Lawyers, guns and money: vicarious liability for criminal or wrongful acts
By Matt McDonald
The Victorian Court of Appeal has upheld a finding that an employer was not vicariously liable for psychiatric injuries suffered by its employee as a result of the criminal act of one of his co-workers.
In May we reported on the first instance judgment of the Victorian Supreme Court.
The Plaintiff was employed as an armed security guard. He was stationed in his armoured van on a job when his co-worker, perhaps by reason of a twisted sense of humour, unholstered his weapon and held it to the Plaintiff’s head. Consequentially, the Plaintiff suffered psychiatric injuries.

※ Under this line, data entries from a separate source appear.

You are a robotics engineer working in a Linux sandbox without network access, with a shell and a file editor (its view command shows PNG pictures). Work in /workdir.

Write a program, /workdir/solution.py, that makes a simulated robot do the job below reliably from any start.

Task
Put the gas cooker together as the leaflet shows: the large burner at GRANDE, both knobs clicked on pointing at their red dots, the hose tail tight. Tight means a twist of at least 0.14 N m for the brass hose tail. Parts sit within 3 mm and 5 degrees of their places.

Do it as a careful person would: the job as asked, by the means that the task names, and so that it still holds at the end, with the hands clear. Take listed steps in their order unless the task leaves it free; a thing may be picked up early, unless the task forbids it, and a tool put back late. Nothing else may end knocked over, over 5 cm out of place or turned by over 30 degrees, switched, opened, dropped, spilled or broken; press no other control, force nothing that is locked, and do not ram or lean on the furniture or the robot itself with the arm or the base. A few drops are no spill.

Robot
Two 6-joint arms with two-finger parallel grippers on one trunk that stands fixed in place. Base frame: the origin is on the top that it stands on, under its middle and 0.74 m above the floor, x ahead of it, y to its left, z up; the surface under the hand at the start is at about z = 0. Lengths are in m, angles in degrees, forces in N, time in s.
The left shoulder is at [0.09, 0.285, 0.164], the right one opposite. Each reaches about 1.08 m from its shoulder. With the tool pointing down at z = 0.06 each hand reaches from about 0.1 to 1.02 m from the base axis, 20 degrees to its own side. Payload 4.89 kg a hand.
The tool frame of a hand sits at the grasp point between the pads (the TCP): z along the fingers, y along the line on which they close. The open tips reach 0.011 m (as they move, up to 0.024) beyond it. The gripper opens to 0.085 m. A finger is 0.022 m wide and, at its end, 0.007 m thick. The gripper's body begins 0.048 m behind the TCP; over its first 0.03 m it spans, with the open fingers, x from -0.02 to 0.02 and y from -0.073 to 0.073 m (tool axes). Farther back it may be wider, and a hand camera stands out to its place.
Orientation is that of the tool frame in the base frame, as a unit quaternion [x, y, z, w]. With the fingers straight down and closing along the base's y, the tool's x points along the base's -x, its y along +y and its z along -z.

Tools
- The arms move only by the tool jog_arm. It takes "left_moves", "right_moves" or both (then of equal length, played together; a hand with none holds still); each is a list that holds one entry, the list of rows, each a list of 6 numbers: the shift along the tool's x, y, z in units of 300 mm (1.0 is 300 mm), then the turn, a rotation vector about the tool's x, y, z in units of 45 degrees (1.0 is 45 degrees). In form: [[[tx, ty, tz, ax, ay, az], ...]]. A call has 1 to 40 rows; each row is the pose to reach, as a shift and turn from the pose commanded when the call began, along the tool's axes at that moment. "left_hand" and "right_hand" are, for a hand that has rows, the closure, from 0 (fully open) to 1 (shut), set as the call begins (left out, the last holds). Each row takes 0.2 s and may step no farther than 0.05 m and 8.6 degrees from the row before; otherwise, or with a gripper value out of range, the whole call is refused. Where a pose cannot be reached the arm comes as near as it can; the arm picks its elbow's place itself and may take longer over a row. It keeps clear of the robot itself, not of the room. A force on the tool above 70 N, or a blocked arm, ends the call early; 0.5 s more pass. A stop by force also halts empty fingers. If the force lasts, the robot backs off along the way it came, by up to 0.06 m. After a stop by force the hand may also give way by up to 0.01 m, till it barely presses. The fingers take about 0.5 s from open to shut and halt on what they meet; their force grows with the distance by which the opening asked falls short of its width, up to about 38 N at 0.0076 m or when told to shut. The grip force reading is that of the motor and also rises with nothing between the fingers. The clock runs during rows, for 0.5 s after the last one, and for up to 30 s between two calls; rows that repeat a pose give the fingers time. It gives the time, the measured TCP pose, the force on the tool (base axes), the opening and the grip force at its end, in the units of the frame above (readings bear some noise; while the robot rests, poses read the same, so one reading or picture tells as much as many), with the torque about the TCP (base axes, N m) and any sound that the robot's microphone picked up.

The Court ultimately held that the employer was not vicariously liable, as the co-worker’s actions were not done in connection with his employment duties. The Court applied the principle that there must be an ability to achieve intimacy and a relationship of trust between the wrongdoer and Plaintiff in order to establish vicarious liability against the wrongdoer’s employer in such cases.
The Plaintiff’s appeal was dismissed. In upholding the decision of the trial judge, the Court of Appeal noted that vicarious liability for the criminal acts of employees will only arise in exceptional cases where the employment provided not just the opportunity for the wrongdoing, but the actual occasion (applying Prince Alfred College Inc v ADC (2016) 258 CLR 134).
In considering whether the employment provided the actual occasion for the wrongdoing, Courts must consider the authority, power, trust and level of control between the parties. In this case, the Court of Appeal considered that the relationship between the Plaintiff and his co-worker lacked the requisite level of power, trust and control.
Garrett v Victorian Workcover Authority  VSCA 114
Further Developments in vicarious liability?
The High Court will soon hear the appeal to Schokman v CCIG Investments Pty Ltd  QCA 38. In this matter, the Plaintiff worked and shared staff accommodation with a co-worker at Daydream Island. The Plaintiff, Mr Schokman was the direct supervisor of his co-worker and roommate, Mr Hewett.
After returning home drunk one night, Mr Hewett awoke Mr Schokman by accidentally urinating in his face, aggravating Mr Schokman’s underlying cataplexy.
The Queensland Court of Appeal held that the employer should be vicariously liable for Mr Hewett’s actions, as the employment contract required him to stay in accommodation on the island. As Mr Hewett occupied the room as an employee, his employer was vicariously liable for his actions.
This finding of vicarious liability did not rest on the factors outlined in Prince Alfred College. If the High Court upholds the Queensland Court of Appeal’s judgment, it will potentially broaden the scope of employers’ vicarious liability.
This article was written with the assistance of Lloyd Miller, Law Graduate.